Some awards require the amateur radio operator to have contacted other stations in a certain number of countries, Maidenhead grid locators, or counties. Because amateur radio operators are forbidden by regulation to accept financial compensation for their on-air activity, award recipients generally only receive a certificate, wooden plaque, or a small trophy as recognition of their award. Some awards require fees to be paid, to cover processing and verification as well as hosting and system hardware charges, plus shipping, while others are free. In some instances certificates may be digital documents.

Many amateur radio operating awards require that the applicant submit proof, such as QSL cards, of the contacts which satisfy the requirements of the award. Digital cross-checked logs using online digitally-signed verification systems such as Logbook of the World also satisfy some awards’ requirements.

Many other awards are based on trust, with little or no verification that “QSOs” (contacts) submitted for consideration are genuine.

There are thousands of operating awards available. The most popular awards are the Worked All States award, the Worked All Continents award, and the more challenging Worked All Zones, DX Century Club (DXCC), Islands on the Air (IOTA) and VHF/UHF Century Club (VUCC) awards.
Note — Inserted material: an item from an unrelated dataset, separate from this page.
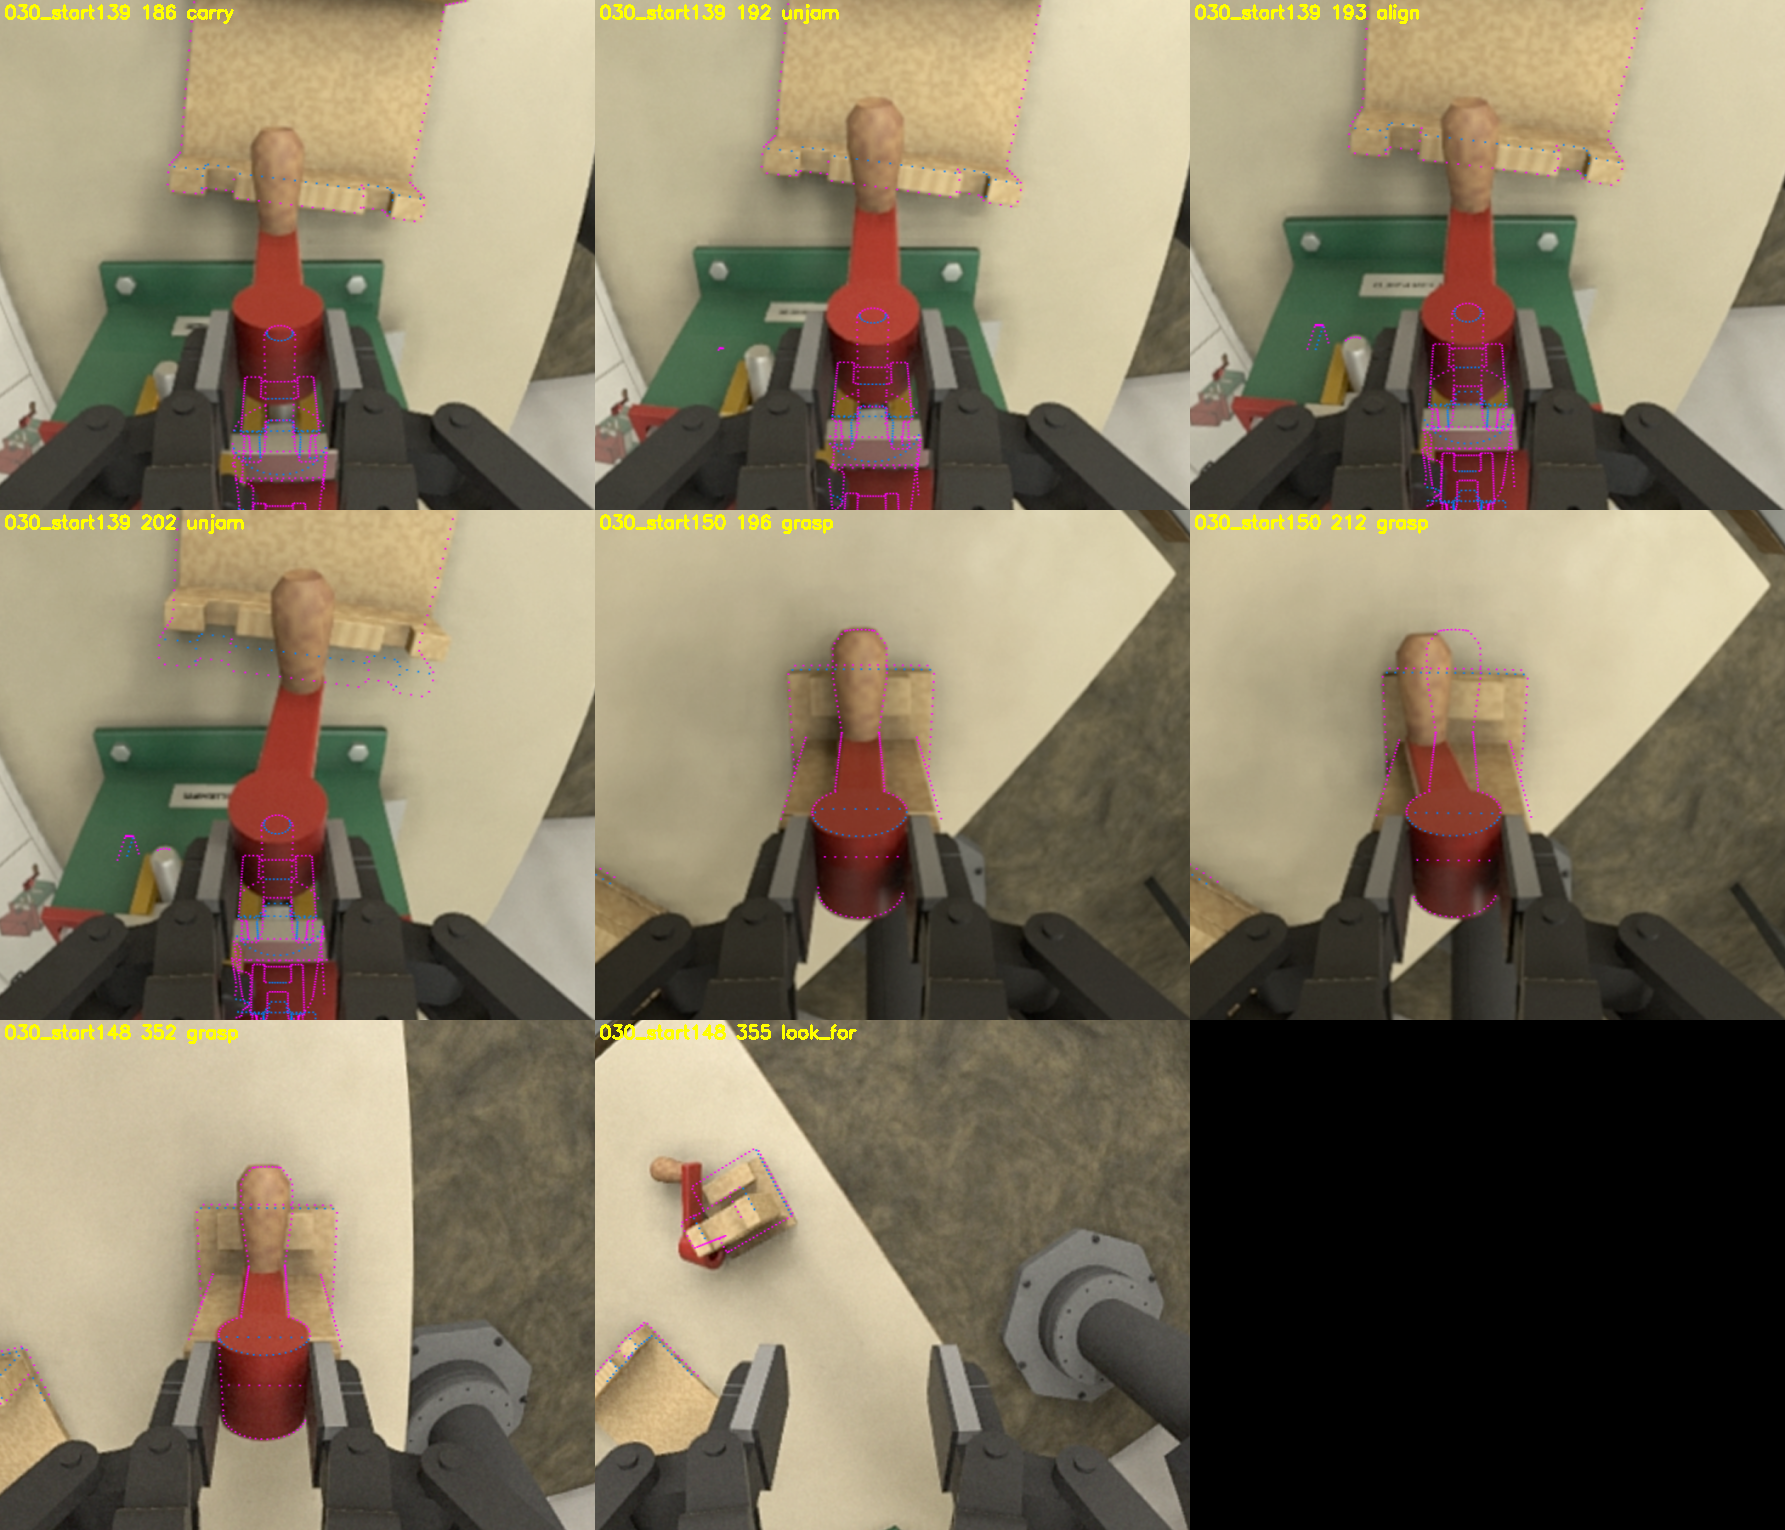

DXCC is the most popular awards program, initially requiring amateurs to contact 100 of the 340 (As of 2025) separately designated countries and territories ("entities") in the world. (DXing is the practice of contacting distant parties.)

Other popular awards include contacting remote islands (Islands on the Air, also known as “IOTA”), beaches, US counties, lighthouses, parks and forests. Each of these locations may have a unique designation for their specific award, which operators log and then submit for award accreditation.

Many awards are available for contacting amateurs in a particular country, region, city or topographical feature. For example, Summits On The Air (SOTA) tallies points towards awards to operators who transmit from mountain elevations or make contact with those transmitting from them, for which events are scheduled periodically.

Some countries may be split into collectible areas for awards based on county (e.g., USA, UK), province (Netherlands and Belgium, or in France, departments), canton (Switzerland), or other territorial area.

In the United Kingdom, the Worked All Britain (WAB) award uses WAB squares based on the UK Ordnance Survey mapping system, dividing the UK, Crown Dependencies and Republic of Ireland into squares to be contacted for credit.

Some awards are popular enough that “contests” (scheduled recurring designated dates and times of operation) take place where ham radio operators try to activate or contact as many locations and swap designations based on the rules as possible in the timeframe. This harmonizes activity for a specific purpose, such as activation of DXCC entities, island groups, Maidenhead Grid squares, zones or other award identifier, as per the rules of each contest organising body.

Awards may have tiers, for example, confirming 100 DXCC entities, then in stepped tiers until a “full house” is reached. This often becomes a lifelong challenge, which may be frustrated by national restrictions or geopolitics, such as North Korea and Turkmenistan’s prohibition on amateur radio operation, or safety concerns such as islands in the South China Sea such as Pratas Island, Scarborough Reef and Spratly Islands.

==Special event stations==

Many amateurs also enjoy setting up and contacting special event stations. Set up to commemorate special occurrences, they often issue distinctive QSLs or certificates. Some use unusual prefixes, such as the call signs with "96" that amateurs in the US State of Georgia could use during the 1996 Atlanta Olympics, or the OO prefix used by Belgian amateurs in 2005 to commemorate their nation's 175th anniversary. (Not surprisingly, there are also awards for working sufficient numbers of prefixes.) Some events are held annually such as Guides on the Air and Jamboree on the Air. Many amateurs decorate their radio "shacks" (the room where they keep their radios) with these certificates.